Every interaction with OpenMCF starts with a manifest -- a YAML file that declares what you want to deploy. OpenMCF manifests follow the Kubernetes Resource Model (KRM), which means if you have written a Kubernetes YAML file before, the structure will be immediately familiar: apiVersion, kind, metadata, spec.

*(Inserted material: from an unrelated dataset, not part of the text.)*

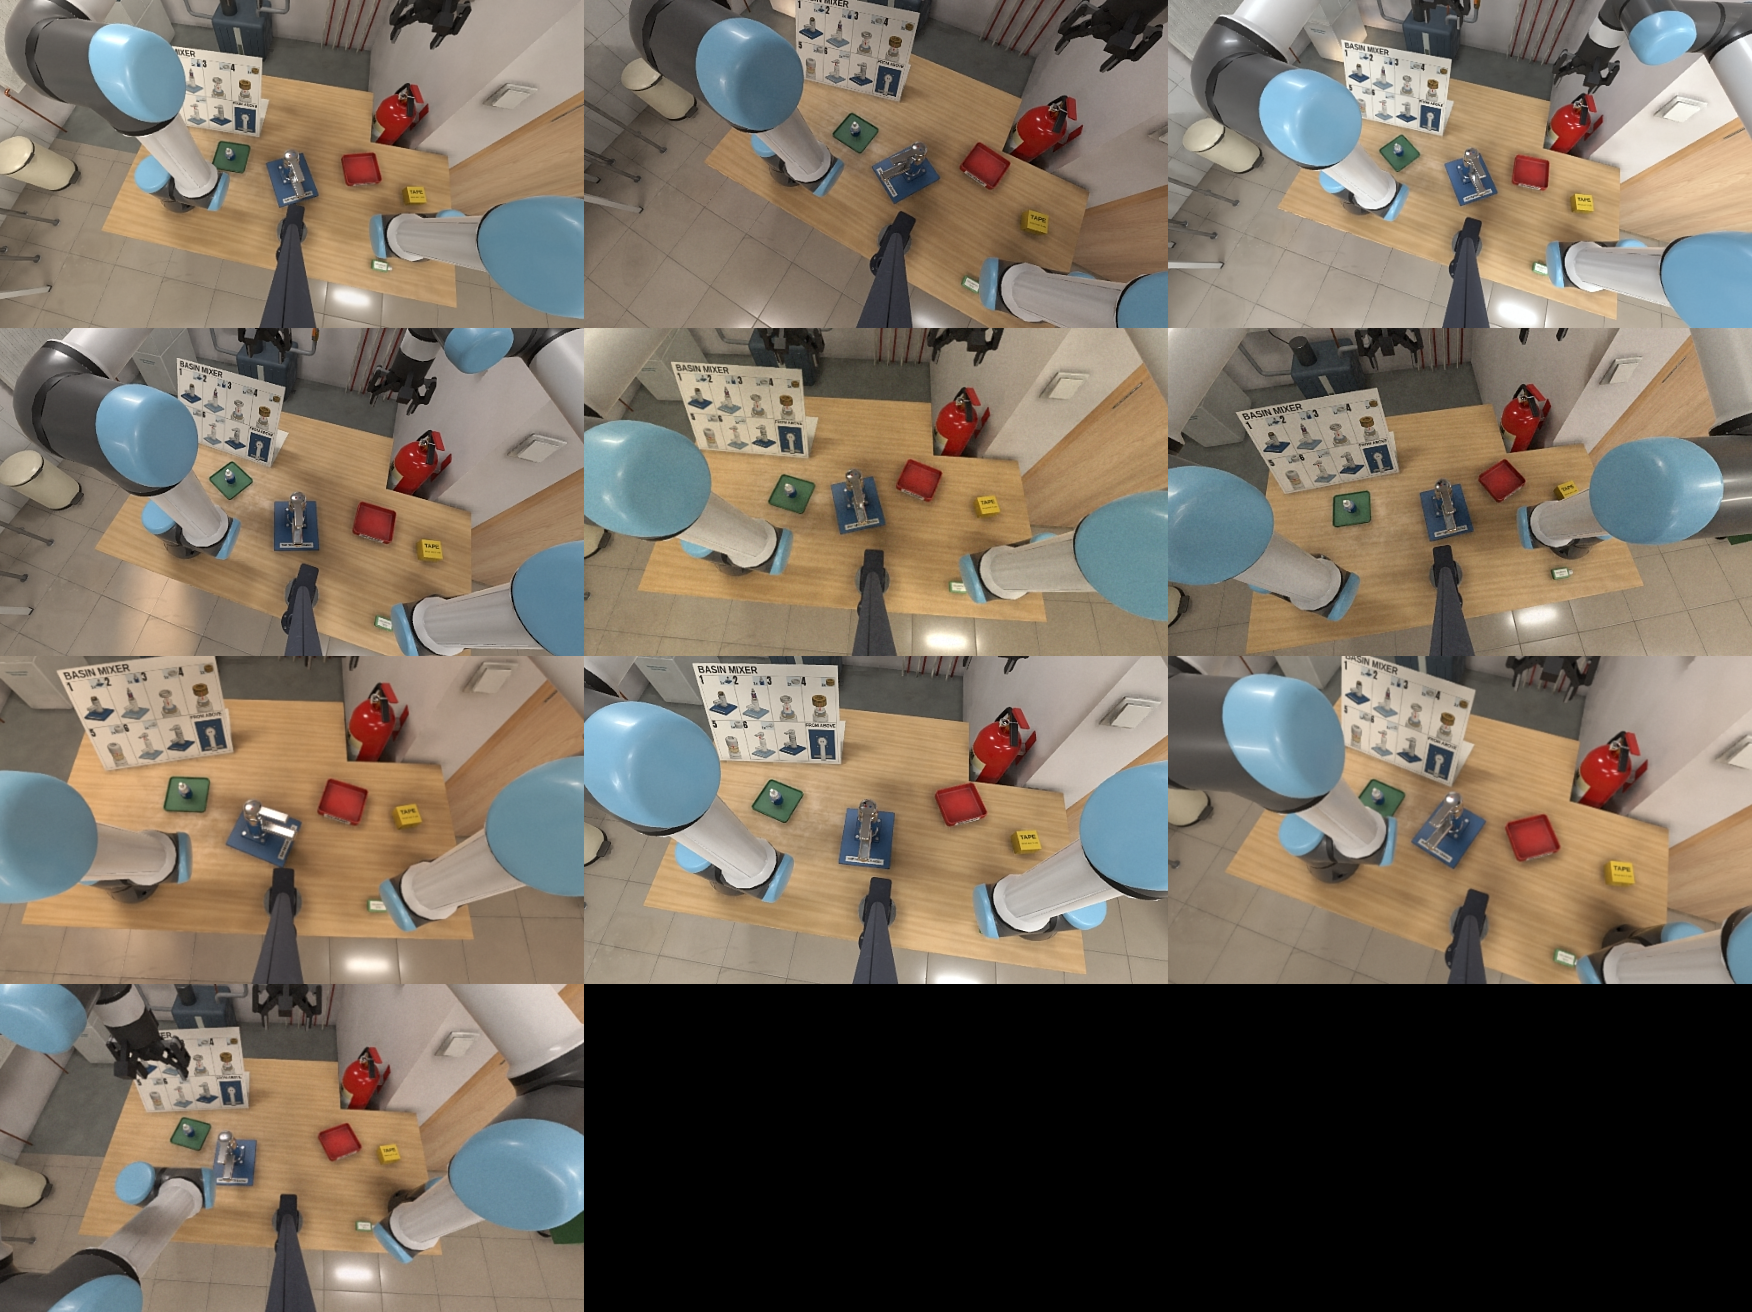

The difference is what backs the manifest. In Kubernetes, the schema is defined by Go structs and validated by the API server at admission time. In OpenMCF, the schema is defined by Protocol Buffer definitions with field-level validation rules that are enforced before any cloud API is ever called.

Manifest Structure

Every OpenMCF manifest has five top-level fields:

apiVersion: <provider>.openmcf.org/v1
kind: <ComponentKind>
metadata:
  name: <resource-name>
  org: <organization>
  env: <environment>
  labels: { ... }
spec:
  # Provider-specific configuration
status:
  # Read-only, populated after deployment

apiVersion

The apiVersion identifies which provider and API version this manifest targets. It follows the pattern {provider}.openmcf.org/v1:

ProviderapiVersion
AWSaws.openmcf.org/v1
GCPgcp.openmcf.org/v1
Azureazure.openmcf.org/v1
Kuberneteskubernetes.openmcf.org/v1
DigitalOceandigital-ocean.openmcf.org/v1
Civocivo.openmcf.org/v1
Cloudflarecloudflare.openmcf.org/v1
OpenStackopenstack.openmcf.org/v1

The apiVersion value is enforced as a constant in the component's Protocol Buffer definition. If you set the wrong apiVersion, validation fails immediately -- not after a network call to a cloud provider.

kind

The kind identifies which deployment component this manifest represents. It is the exact name from the CloudResourceKind enum -- for example, KubernetesPostgres, AwsS3Bucket, GcpCloudSql, or AwsRdsInstance.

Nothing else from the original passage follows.